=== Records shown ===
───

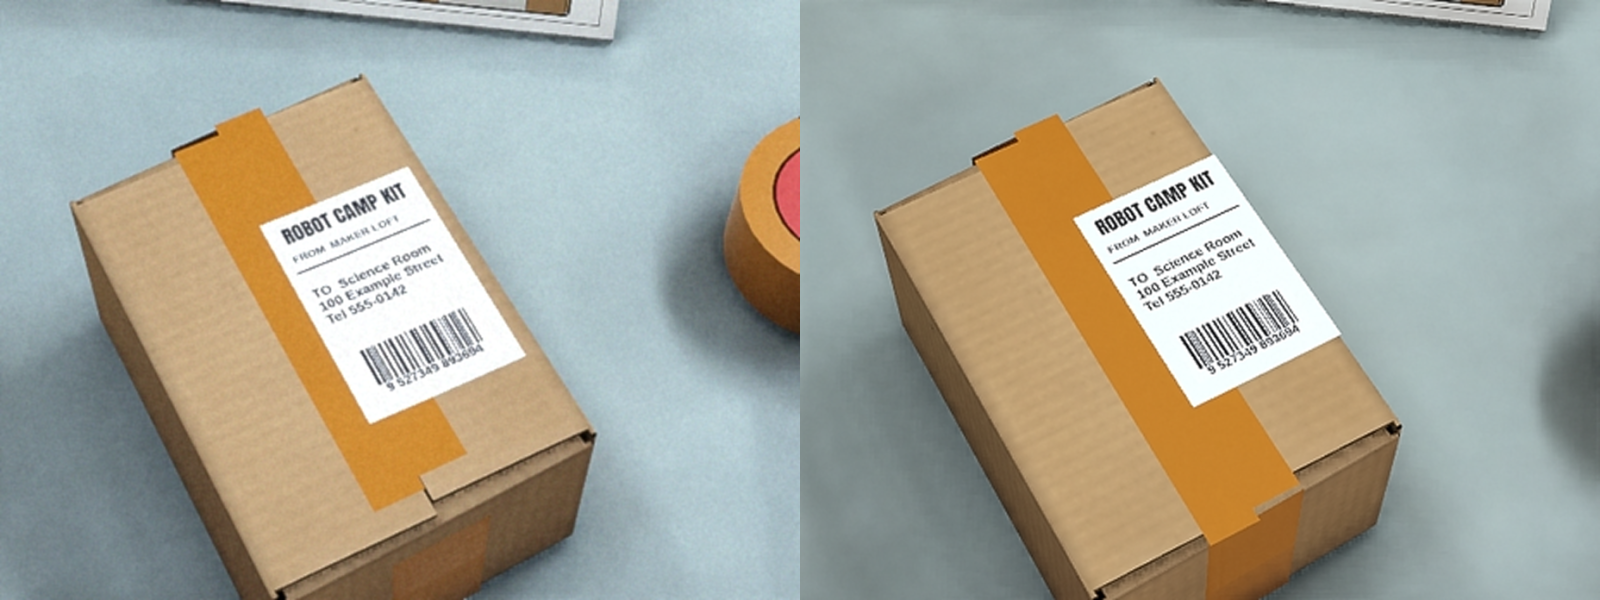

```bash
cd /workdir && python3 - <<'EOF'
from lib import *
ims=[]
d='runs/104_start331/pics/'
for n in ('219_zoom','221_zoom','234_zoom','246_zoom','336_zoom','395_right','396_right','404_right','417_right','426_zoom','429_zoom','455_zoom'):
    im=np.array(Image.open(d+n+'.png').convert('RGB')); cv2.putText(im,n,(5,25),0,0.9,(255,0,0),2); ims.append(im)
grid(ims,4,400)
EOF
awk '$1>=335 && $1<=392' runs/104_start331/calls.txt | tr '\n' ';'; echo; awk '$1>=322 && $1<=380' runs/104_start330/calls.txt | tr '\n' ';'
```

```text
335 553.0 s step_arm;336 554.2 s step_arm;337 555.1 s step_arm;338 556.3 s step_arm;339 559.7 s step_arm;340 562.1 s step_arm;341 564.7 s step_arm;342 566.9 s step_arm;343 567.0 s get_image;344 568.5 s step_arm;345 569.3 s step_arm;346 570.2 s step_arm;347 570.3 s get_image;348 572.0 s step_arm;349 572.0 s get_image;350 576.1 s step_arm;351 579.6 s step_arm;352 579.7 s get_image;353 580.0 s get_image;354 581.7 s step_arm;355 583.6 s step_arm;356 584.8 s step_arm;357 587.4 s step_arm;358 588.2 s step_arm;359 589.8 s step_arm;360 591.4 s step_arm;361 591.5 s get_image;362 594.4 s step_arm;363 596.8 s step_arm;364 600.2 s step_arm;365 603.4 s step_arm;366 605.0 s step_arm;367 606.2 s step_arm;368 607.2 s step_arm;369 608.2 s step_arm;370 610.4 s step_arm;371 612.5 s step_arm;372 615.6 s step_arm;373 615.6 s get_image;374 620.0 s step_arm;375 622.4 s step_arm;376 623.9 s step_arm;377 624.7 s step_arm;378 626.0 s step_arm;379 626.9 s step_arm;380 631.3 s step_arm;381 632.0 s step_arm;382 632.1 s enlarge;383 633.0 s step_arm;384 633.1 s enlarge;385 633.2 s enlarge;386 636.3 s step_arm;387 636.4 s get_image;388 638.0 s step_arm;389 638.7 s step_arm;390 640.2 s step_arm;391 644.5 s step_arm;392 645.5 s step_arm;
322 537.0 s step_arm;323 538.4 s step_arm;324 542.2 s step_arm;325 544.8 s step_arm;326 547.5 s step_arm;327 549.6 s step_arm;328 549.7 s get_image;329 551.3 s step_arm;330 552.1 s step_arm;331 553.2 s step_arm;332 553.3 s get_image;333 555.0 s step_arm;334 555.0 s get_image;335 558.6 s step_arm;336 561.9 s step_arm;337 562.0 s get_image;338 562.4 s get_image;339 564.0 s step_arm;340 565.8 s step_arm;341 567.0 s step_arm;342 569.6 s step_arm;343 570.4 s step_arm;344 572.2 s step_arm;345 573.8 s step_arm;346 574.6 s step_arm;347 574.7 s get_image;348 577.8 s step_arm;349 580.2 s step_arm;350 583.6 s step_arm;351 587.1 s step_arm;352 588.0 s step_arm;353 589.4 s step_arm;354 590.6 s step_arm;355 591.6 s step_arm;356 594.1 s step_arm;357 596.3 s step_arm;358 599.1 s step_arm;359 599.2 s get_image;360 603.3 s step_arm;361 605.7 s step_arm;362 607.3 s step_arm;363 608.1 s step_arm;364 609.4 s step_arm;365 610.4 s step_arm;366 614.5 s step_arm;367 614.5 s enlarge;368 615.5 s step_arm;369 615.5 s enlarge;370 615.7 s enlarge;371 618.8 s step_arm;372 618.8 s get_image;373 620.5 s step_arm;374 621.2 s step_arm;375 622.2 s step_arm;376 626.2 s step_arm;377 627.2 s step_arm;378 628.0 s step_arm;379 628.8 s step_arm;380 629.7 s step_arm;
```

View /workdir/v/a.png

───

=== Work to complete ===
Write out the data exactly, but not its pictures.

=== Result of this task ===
```bash
cd /workdir && python3 - <<'EOF'
from lib import *
ims=[]
d='runs/104_start331/pics/'
for n in ('219_zoom','221_zoom','234_zoom','246_zoom','336_zoom','395_right','396_right','404_right','417_right','426_zoom','429_zoom','455_zoom'):
    im=np.array(Image.open(d+n+'.png').convert('RGB')); cv2.putText(im,n,(5,25),0,0.9,(255,0,0),2); ims.append(im)
grid(ims,4,400)
EOF
awk '$1>=335 && $1<=392' runs/104_start331/calls.txt | tr '\n' ';'; echo; awk '$1>=322 && $1<=380' runs/104_start330/calls.txt | tr '\n' ';'
```

```text
335 553.0 s step_arm;336 554.2 s step_arm;337 555.1 s step_arm;338 556.3 s step_arm;339 559.7 s step_arm;340 562.1 s step_arm;341 564.7 s step_arm;342 566.9 s step_arm;343 567.0 s get_image;344 568.5 s step_arm;345 569.3 s step_arm;346 570.2 s step_arm;347 570.3 s get_image;348 572.0 s step_arm;349 572.0 s get_image;350 576.1 s step_arm;351 579.6 s step_arm;352 579.7 s get_image;353 580.0 s get_image;354 581.7 s step_arm;355 583.6 s step_arm;356 584.8 s step_arm;357 587.4 s step_arm;358 588.2 s step_arm;359 589.8 s step_arm;360 591.4 s step_arm;361 591.5 s get_image;362 594.4 s step_arm;363 596.8 s step_arm;364 600.2 s step_arm;365 603.4 s step_arm;366 605.0 s step_arm;367 606.2 s step_arm;368 607.2 s step_arm;369 608.2 s step_arm;370 610.4 s step_arm;371 612.5 s step_arm;372 615.6 s step_arm;373 615.6 s get_image;374 620.0 s step_arm;375 622.4 s step_arm;376 623.9 s step_arm;377 624.7 s step_arm;378 626.0 s step_arm;379 626.9 s step_arm;380 631.3 s step_arm;381 632.0 s step_arm;382 632.1 s enlarge;383 633.0 s step_arm;384 633.1 s enlarge;385 633.2 s enlarge;386 636.3 s step_arm;387 636.4 s get_image;388 638.0 s step_arm;389 638.7 s step_arm;390 640.2 s step_arm;391 644.5 s step_arm;392 645.5 s step_arm;
322 537.0 s step_arm;323 538.4 s step_arm;324 542.2 s step_arm;325 544.8 s step_arm;326 547.5 s step_arm;327 549.6 s step_arm;328 549.7 s get_image;329 551.3 s step_arm;330 552.1 s step_arm;331 553.2 s step_arm;332 553.3 s get_image;333 555.0 s step_arm;334 555.0 s get_image;335 558.6 s step_arm;336 561.9 s step_arm;337 562.0 s get_image;338 562.4 s get_image;339 564.0 s step_arm;340 565.8 s step_arm;341 567.0 s step_arm;342 569.6 s step_arm;343 570.4 s step_arm;344 572.2 s step_arm;345 573.8 s step_arm;346 574.6 s step_arm;347 574.7 s get_image;348 577.8 s step_arm;349 580.2 s step_arm;350 583.6 s step_arm;351 587.1 s step_arm;352 588.0 s step_arm;353 589.4 s step_arm;354 590.6 s step_arm;355 591.6 s step_arm;356 594.1 s step_arm;357 596.3 s step_arm;358 599.1 s step_arm;359 599.2 s get_image;360 603.3 s step_arm;361 605.7 s step_arm;362 607.3 s step_arm;363 608.1 s step_arm;364 609.4 s step_arm;365 610.4 s step_arm;366 614.5 s step_arm;367 614.5 s enlarge;368 615.5 s step_arm;369 615.5 s enlarge;370 615.7 s enlarge;371 618.8 s step_arm;372 618.8 s get_image;373 620.5 s step_arm;374 621.2 s step_arm;375 622.2 s step_arm;376 626.2 s step_arm;377 627.2 s step_arm;378 628.0 s step_arm;379 628.8 s step_arm;380 629.7 s step_arm;
```

View /workdir/v/a.png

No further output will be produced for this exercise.